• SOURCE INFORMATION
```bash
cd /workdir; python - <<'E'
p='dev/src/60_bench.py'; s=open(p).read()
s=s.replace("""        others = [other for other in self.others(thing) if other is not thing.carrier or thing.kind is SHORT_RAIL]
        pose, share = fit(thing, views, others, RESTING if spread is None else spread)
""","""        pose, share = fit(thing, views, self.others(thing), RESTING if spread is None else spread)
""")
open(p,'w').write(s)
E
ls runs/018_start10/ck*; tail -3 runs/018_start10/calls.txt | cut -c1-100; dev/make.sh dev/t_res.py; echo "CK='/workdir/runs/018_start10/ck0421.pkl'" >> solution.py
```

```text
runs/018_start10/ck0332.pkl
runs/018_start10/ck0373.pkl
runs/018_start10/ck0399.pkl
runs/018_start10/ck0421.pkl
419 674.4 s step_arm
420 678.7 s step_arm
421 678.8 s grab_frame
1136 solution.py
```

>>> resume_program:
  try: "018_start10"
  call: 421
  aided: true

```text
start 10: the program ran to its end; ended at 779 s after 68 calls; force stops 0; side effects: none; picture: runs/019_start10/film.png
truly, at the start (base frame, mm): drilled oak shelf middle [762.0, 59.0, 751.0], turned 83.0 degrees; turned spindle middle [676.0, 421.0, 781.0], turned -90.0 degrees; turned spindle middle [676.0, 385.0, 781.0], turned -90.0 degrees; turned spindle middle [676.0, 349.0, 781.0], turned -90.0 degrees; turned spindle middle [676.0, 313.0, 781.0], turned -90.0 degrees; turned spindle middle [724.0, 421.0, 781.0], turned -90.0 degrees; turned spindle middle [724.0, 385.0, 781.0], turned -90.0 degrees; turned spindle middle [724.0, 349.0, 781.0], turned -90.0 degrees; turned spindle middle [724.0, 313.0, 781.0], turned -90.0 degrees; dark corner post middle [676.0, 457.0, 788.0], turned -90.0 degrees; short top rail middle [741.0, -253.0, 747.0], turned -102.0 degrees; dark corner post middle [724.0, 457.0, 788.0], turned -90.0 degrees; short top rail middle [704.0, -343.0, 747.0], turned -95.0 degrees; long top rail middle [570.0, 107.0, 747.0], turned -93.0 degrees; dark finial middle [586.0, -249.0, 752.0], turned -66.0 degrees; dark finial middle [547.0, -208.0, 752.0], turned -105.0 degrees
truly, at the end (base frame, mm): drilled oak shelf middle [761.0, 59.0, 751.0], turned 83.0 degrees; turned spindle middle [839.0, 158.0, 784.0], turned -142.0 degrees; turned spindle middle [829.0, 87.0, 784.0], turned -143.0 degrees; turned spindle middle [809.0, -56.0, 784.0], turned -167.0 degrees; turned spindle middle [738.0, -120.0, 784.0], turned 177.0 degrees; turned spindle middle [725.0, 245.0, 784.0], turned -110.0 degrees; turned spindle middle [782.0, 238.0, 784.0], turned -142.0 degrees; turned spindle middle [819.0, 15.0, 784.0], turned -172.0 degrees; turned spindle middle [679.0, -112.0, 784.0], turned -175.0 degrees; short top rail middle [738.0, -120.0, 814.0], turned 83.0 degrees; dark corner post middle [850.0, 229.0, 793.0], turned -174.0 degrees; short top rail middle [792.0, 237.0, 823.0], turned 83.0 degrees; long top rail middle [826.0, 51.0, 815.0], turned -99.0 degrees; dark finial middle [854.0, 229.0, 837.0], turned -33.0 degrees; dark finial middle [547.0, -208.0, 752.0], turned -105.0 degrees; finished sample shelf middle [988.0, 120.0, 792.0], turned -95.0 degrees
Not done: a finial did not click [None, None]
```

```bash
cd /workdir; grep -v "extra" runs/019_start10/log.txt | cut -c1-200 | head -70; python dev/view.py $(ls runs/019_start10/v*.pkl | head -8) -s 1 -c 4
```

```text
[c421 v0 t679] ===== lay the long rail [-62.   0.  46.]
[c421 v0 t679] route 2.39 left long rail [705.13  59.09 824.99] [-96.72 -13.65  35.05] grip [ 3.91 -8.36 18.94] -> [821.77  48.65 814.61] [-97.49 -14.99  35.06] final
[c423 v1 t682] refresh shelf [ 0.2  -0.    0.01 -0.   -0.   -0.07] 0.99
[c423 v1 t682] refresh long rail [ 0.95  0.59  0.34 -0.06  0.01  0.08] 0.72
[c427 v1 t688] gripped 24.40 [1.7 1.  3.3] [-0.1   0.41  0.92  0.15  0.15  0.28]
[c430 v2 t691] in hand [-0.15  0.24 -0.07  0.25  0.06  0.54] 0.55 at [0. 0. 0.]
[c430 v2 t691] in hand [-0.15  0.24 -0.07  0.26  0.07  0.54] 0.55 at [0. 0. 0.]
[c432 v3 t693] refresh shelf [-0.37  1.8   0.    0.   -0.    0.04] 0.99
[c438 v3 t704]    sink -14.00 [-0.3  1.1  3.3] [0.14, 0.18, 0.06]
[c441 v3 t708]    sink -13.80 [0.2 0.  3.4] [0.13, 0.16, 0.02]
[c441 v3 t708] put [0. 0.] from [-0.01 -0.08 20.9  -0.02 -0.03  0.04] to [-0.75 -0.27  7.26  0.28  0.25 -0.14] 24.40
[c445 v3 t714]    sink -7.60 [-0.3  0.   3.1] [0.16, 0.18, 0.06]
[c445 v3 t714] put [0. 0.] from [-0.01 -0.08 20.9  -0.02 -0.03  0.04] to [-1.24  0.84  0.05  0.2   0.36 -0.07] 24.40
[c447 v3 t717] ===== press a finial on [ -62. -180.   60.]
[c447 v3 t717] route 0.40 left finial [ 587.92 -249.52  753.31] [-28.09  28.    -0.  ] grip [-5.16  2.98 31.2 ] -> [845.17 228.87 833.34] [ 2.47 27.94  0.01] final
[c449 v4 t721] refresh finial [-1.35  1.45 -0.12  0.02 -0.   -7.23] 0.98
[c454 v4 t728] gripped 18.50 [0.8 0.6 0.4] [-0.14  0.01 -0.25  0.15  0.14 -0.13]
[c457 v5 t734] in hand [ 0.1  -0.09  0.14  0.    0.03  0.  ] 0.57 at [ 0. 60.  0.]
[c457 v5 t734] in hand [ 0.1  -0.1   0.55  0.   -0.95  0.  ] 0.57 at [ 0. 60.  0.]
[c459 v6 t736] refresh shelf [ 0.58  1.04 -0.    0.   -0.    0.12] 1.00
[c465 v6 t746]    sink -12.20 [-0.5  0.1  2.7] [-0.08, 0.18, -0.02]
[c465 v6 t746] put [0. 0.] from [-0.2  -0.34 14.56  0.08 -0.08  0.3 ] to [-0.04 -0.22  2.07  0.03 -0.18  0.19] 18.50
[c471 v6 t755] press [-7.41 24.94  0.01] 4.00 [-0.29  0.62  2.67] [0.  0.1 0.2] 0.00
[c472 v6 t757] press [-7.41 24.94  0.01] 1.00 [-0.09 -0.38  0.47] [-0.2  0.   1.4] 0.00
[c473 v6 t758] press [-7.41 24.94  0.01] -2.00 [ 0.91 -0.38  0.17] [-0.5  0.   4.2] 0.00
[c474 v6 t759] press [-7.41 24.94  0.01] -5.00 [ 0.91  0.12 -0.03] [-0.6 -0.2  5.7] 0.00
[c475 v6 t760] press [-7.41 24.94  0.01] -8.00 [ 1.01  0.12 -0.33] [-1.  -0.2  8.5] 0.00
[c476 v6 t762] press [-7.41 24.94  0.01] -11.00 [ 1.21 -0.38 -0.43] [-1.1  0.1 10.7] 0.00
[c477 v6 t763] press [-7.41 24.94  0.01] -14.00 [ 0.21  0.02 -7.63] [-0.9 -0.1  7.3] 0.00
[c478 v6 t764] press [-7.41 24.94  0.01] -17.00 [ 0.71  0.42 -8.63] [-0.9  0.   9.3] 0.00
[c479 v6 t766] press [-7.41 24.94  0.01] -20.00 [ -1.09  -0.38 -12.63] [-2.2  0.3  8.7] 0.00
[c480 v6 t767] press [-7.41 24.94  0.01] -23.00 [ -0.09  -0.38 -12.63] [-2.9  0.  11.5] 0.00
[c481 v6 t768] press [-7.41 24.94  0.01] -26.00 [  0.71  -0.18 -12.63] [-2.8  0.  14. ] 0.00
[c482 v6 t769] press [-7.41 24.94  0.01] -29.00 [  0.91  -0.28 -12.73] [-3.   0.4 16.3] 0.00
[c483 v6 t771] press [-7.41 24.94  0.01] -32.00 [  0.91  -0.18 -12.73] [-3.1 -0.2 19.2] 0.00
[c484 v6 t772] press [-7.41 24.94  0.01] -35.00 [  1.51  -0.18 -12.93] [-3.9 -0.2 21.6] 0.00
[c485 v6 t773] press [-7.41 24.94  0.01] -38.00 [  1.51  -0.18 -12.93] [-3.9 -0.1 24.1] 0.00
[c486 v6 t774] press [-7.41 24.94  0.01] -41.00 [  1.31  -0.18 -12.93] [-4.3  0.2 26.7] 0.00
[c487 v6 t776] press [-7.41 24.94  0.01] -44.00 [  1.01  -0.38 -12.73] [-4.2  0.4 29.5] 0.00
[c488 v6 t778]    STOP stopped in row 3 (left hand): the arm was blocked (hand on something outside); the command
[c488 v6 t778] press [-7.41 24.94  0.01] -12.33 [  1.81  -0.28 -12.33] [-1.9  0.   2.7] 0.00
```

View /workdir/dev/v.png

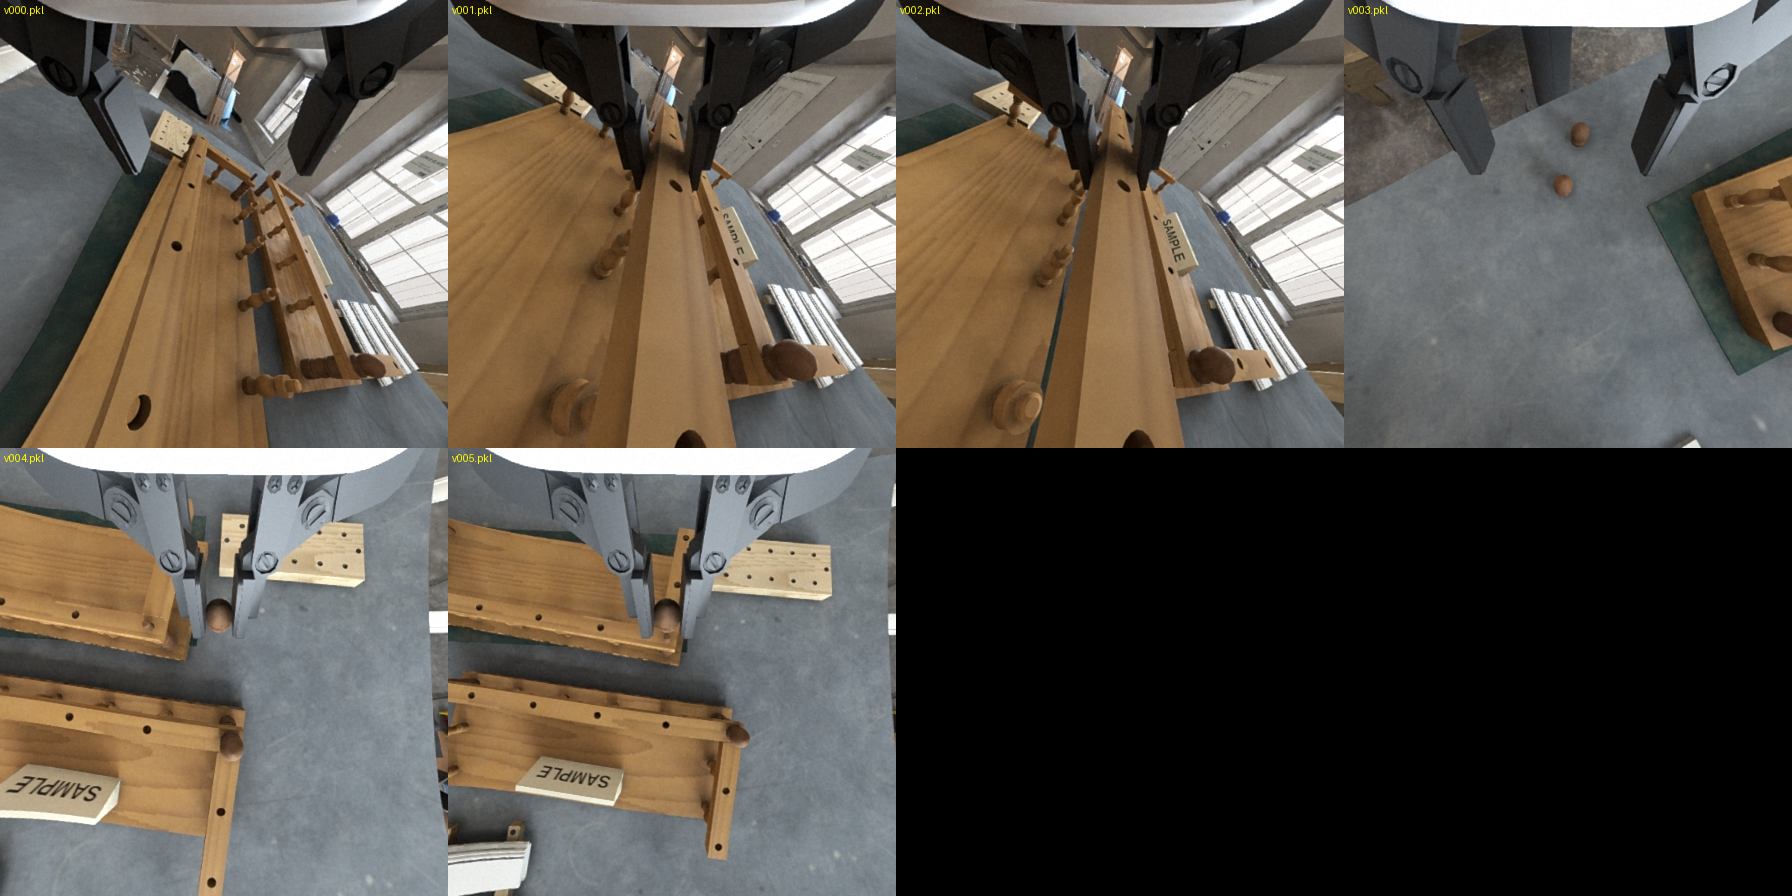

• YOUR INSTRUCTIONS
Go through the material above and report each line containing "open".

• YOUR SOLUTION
p='dev/src/60_bench.py'; s=open(p).read()
open(p,'w').write(s)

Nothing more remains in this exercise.